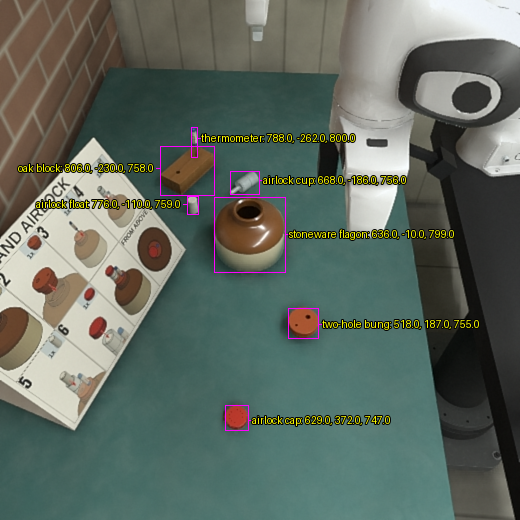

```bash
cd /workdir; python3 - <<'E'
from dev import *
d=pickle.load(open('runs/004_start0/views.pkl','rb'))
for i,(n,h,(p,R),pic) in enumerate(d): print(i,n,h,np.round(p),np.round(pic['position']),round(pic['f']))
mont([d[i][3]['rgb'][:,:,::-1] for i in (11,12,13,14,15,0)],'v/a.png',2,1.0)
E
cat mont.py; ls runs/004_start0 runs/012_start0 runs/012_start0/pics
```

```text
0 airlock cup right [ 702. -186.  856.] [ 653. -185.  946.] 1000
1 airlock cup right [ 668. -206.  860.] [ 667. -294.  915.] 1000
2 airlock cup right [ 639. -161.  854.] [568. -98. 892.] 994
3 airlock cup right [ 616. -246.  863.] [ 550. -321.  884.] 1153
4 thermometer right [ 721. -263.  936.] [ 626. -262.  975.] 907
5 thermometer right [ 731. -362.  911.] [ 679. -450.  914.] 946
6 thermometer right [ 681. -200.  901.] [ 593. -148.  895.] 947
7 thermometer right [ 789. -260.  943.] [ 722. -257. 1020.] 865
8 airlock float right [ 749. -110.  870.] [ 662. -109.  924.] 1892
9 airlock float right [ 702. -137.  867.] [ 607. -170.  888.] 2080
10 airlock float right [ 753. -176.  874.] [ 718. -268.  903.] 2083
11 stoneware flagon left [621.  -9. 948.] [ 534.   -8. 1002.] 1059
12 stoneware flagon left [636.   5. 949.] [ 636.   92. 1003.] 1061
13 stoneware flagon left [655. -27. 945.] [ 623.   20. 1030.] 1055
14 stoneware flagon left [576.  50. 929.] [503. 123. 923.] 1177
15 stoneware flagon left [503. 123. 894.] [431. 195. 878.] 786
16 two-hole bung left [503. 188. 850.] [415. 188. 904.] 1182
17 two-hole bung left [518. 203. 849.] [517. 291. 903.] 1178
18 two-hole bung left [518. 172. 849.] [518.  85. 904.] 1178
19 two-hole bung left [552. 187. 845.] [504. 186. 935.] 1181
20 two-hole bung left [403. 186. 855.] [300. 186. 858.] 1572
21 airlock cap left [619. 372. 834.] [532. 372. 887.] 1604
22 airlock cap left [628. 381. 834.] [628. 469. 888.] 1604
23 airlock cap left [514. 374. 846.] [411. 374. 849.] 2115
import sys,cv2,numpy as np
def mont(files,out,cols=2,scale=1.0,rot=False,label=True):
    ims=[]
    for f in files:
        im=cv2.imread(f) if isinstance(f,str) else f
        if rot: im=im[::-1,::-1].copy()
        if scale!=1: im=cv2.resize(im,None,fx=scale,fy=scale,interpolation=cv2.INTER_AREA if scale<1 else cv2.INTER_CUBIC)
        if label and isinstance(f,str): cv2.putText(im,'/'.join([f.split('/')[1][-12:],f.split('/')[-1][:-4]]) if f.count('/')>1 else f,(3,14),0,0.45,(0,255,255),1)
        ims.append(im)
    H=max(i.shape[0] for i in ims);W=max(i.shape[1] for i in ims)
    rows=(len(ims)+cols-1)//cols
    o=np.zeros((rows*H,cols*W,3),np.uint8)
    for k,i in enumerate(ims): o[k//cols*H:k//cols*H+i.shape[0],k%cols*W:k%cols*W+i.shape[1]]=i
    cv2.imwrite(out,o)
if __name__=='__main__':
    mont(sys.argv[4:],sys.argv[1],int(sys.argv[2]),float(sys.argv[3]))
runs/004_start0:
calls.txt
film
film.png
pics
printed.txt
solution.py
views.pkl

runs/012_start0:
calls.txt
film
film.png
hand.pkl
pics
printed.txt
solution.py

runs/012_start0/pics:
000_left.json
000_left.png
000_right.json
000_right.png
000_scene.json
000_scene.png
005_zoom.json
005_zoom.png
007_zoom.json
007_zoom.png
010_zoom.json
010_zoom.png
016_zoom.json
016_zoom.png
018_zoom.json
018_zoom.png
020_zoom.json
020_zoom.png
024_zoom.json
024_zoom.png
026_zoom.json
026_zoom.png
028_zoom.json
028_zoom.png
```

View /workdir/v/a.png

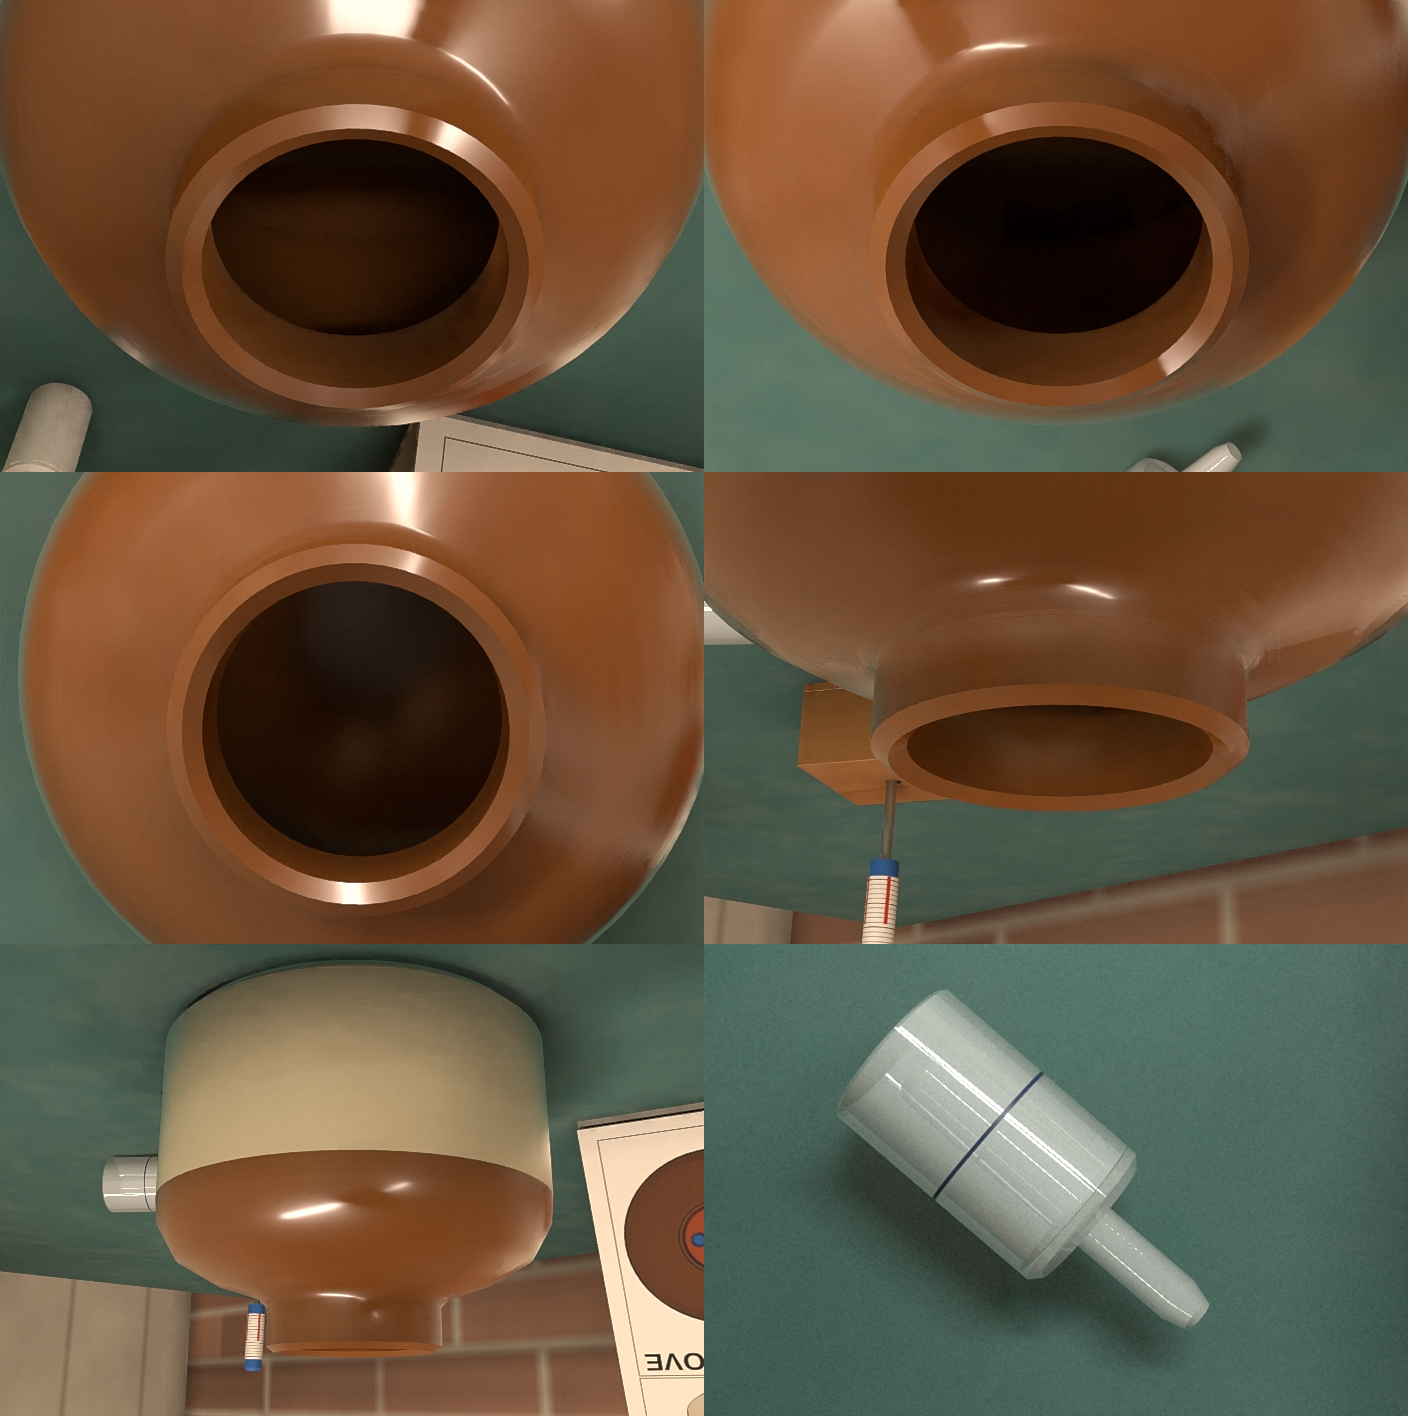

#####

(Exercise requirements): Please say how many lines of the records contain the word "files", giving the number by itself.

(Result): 2